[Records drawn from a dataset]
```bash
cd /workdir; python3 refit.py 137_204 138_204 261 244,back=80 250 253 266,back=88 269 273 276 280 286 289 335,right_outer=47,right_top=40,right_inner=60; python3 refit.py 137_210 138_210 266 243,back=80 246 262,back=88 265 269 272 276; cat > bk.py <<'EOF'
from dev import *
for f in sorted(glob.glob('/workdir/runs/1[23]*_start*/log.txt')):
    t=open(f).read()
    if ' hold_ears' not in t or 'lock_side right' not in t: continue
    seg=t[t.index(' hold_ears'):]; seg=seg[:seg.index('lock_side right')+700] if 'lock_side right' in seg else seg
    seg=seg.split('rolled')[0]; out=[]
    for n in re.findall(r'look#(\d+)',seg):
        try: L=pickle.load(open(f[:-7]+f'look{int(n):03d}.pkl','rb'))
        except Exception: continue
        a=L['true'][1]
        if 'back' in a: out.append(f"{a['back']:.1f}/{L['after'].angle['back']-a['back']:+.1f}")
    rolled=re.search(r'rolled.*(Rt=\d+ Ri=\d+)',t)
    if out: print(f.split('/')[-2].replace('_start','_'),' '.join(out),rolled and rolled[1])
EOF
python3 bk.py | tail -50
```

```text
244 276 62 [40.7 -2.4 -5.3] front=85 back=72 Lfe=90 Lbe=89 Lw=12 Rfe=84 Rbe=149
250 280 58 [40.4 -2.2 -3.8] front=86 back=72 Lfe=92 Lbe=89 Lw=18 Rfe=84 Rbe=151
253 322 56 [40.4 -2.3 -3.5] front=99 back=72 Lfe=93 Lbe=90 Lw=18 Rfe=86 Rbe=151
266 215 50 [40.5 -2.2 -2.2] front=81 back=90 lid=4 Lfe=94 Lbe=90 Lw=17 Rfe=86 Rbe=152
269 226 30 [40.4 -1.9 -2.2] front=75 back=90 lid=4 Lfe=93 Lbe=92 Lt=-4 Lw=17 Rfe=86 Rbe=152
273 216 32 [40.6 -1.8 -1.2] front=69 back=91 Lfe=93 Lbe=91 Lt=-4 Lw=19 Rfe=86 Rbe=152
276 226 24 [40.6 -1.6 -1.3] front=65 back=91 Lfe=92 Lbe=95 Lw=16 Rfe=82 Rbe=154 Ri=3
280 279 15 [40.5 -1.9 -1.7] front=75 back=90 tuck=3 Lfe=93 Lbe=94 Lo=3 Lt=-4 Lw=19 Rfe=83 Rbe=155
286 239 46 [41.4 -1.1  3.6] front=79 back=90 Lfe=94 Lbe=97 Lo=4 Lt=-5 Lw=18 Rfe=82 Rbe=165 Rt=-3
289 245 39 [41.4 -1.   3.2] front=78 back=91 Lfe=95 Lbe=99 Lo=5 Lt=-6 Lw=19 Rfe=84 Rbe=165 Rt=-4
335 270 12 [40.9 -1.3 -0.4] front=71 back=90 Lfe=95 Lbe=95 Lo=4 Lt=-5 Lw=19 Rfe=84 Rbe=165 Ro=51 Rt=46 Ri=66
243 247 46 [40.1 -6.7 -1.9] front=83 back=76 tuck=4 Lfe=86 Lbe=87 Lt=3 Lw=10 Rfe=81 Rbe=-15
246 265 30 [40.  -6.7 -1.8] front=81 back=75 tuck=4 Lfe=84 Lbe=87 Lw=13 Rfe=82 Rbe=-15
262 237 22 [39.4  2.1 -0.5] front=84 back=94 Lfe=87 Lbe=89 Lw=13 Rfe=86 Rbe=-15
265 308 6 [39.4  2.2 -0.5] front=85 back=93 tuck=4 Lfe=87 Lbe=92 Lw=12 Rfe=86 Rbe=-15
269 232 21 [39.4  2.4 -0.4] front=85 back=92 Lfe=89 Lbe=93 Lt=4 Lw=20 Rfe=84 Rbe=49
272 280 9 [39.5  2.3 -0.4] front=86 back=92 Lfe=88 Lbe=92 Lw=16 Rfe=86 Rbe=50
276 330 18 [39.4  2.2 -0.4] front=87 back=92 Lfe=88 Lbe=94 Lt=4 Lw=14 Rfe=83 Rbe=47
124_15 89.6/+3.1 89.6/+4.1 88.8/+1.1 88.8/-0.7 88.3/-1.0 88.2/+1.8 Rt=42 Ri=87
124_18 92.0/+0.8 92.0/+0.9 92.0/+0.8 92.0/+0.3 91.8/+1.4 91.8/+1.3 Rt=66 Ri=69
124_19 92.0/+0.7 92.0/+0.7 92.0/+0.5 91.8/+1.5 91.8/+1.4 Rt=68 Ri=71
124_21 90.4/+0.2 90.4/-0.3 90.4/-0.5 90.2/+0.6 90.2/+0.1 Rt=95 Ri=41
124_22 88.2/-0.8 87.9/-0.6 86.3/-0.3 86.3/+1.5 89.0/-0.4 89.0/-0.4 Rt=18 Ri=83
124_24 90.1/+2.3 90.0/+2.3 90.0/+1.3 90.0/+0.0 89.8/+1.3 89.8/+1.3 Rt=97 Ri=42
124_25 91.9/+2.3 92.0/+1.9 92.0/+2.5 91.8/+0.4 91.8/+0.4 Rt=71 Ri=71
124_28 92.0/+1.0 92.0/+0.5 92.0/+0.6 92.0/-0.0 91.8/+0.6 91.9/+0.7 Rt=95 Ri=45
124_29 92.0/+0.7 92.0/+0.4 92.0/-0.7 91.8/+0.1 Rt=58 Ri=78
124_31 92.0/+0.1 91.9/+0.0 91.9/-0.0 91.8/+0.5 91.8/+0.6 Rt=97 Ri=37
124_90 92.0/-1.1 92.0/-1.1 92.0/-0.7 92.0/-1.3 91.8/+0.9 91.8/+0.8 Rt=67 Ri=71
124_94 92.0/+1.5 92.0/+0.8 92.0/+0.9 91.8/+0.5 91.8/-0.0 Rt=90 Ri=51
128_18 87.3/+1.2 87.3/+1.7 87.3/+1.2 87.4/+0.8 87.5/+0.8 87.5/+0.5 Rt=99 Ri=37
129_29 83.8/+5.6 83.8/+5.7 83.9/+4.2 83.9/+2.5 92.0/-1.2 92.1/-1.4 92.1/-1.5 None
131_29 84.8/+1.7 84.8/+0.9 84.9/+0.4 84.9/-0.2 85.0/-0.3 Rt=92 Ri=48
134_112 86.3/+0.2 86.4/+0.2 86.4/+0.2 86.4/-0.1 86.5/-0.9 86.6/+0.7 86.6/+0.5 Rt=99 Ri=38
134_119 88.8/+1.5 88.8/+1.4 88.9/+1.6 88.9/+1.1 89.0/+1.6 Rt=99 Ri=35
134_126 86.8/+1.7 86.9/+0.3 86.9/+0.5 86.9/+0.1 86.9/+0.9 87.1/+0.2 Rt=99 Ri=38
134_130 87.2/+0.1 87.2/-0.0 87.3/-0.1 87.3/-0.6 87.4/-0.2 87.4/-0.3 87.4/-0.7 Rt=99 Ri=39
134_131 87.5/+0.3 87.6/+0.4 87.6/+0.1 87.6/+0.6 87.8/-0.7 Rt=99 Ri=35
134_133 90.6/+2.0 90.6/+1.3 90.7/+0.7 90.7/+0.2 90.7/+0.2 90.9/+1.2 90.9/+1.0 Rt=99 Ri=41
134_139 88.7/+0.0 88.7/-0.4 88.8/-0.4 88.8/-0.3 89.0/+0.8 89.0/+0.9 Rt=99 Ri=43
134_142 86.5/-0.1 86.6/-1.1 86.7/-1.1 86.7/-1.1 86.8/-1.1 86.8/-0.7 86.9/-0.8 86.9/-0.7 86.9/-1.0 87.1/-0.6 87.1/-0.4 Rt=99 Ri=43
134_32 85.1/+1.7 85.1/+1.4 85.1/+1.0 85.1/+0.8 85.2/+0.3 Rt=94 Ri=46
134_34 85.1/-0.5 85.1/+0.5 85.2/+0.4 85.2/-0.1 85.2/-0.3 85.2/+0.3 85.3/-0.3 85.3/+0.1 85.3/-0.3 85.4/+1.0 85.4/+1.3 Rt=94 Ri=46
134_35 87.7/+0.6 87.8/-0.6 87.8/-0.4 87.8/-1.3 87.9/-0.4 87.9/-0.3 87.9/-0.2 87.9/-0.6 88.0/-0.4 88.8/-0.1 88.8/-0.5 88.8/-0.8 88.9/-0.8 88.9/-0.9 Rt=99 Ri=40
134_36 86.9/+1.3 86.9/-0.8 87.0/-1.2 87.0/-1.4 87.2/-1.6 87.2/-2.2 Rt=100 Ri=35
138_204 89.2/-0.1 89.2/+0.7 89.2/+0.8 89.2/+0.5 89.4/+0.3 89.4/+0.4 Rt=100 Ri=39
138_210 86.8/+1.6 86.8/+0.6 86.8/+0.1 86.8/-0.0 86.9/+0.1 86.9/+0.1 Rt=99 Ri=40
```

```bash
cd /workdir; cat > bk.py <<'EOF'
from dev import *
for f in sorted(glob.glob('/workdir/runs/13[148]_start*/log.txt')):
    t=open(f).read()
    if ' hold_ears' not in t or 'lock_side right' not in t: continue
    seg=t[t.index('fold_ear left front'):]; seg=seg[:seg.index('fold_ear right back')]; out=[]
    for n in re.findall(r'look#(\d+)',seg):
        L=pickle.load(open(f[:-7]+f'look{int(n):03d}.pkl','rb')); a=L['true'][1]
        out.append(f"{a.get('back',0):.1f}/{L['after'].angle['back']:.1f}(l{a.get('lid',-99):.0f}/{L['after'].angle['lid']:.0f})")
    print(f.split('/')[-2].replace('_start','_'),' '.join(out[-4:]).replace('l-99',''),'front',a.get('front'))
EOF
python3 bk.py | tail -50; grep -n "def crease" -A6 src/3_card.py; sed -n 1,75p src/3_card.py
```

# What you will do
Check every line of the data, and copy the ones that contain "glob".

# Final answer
for f in sorted(glob.glob('/workdir/runs/1[23]*_start*/log.txt')):
for f in sorted(glob.glob('/workdir/runs/13[148]_start*/log.txt')):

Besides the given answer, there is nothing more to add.